The reason I don’t think the Tamils are behind this attack is because they’re known as an independence movement for Tamil regions of Sri Lanka. Plus, the churches that were attacked were full of Tamil Catholics.

The New York Times followed up its news piece on the bombing with an astute piece about how religious minorities all over Asia are getting persecuted and slaughtered — with Christians atop the list. I don’t know if this piece was waiting in the wings or whether the three reporters threw it together in a few hours, but it sums up how religious coexistence is becoming a fantasy in many South Asian countries.

It is not yet clear who carried out the bombings on Sunday, which also included raids on three high-end hotels in Colombo, the Sri Lankan capital. But Christians were a primary target, and their faith has been increasingly under attack by militants and politicians across South and Southeast Asia.

Over the past year, deadly bombings of churches by militants claiming allegiance to the Islamic State have rocked the Philippines and Indonesia.

In India, the Hindu right, led by Prime Minister Narendra Modi, has targeted Muslim and Christian minorities, the latter group because of its symbolic association with British colonialism.

The ruling party in Bangladesh, the secular-leaning Awami League, has partnered with conservative Muslim clerics who routinely call for the persecution of religious minorities, including Christians.

In Myanmar, Christian minorities fear they will be the next targets of the Buddhist-dominated government.
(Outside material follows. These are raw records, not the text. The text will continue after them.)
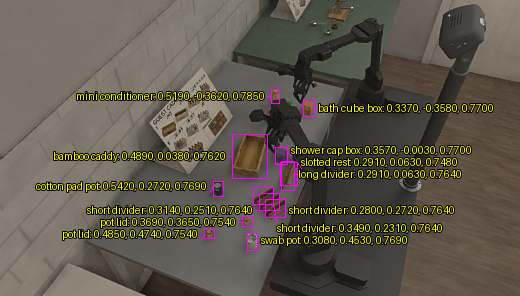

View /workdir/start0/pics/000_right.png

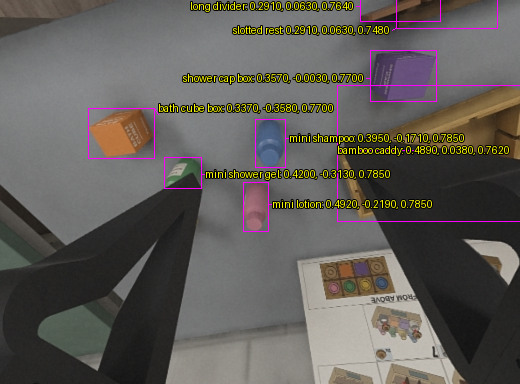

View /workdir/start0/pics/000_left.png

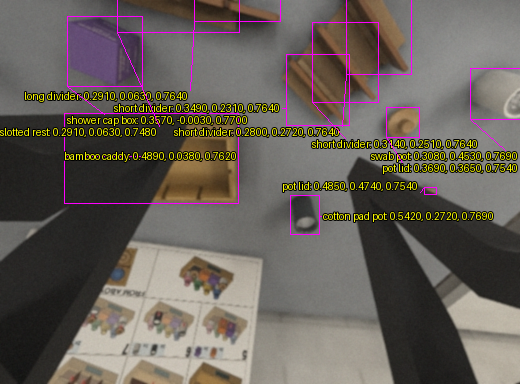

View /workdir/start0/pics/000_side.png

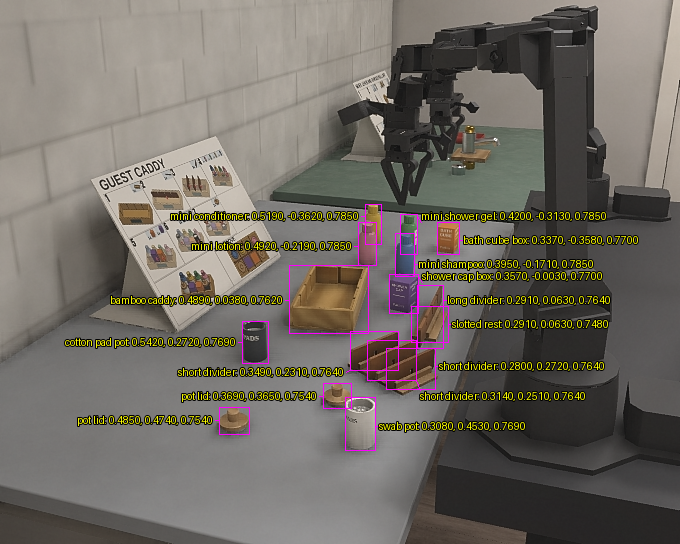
And in Sri Lanka, a toxic Buddhist nationalist political force has agitated against minority Christians and Muslims, dismissing them as relics of a British colonial era when the Buddhist majority itself was repressed.

So who set off the bomb? I doubt it was the Buddhists or Hindus.

But if the newest reports are accurate and it was a radical Muslim group, why did it target Christians? Why not go after a Buddhist temple?

What I don’t doubt is the horrible tragedy of Easter Sunday becoming a bloody Sunday for so many whose only crime was to attend church and pay for it with their lives.